On Protocols for Monotone Feasible Interpolation

Abstract

Dag-like communication protocols, a generalization of the classical tree-like communication protocols, are useful objects in the realm of proof complexity (most importantly for monotone feasible interpolation) and circuit complexity. We consider three kinds of protocols in this article ( d is the degree of a protocol): — IEQ- d -dags: feasible sets of these protocols are described by inequality which means that the feasible sets are combinatorial triangles; these protocols are also called triangle-dags in the literature, — EQ- d -dags: feasible sets are described by equality, and — c -IEQ- d -dags: feasible sets are described by a conjunction of c inequalities.

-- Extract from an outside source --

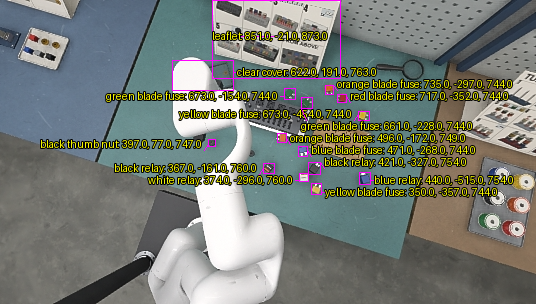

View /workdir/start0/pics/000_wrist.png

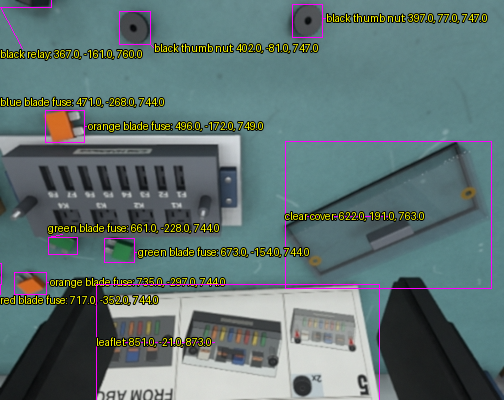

Garg, Göös, Kamath, and Sokolov (Theory of Computing, 2020) mentioned all these protocols, and they noted that EQ- d -dags are a special case of c -IEQ- d -dags. The exact relationship between these types of protocols is unclear. As our main contribution, we prove the following statement: EQ-2-dags can efficiently simulate c -IEQ- d -dags when c and d are constants. This implies that EQ-2-dags are at least as strong as IEQ- d -dags and that EQ-2-dags have the same strength as c -IEQ- d -dags for c ≥ 2 (because 2-IEQ-2-dags can trivially simulate EQ-2-dags). Hrubeš and Pudlák (Information Processing Letters, 2018) proved that IEQ- d -dags over the monotone Karchmer-Wigderson relation are equivalent to monotone real circuits which implies that we have exponential lower bounds for these protocols. Lower bounds for EQ-2-dags would directly imply lower bounds for the proof system R(LIN).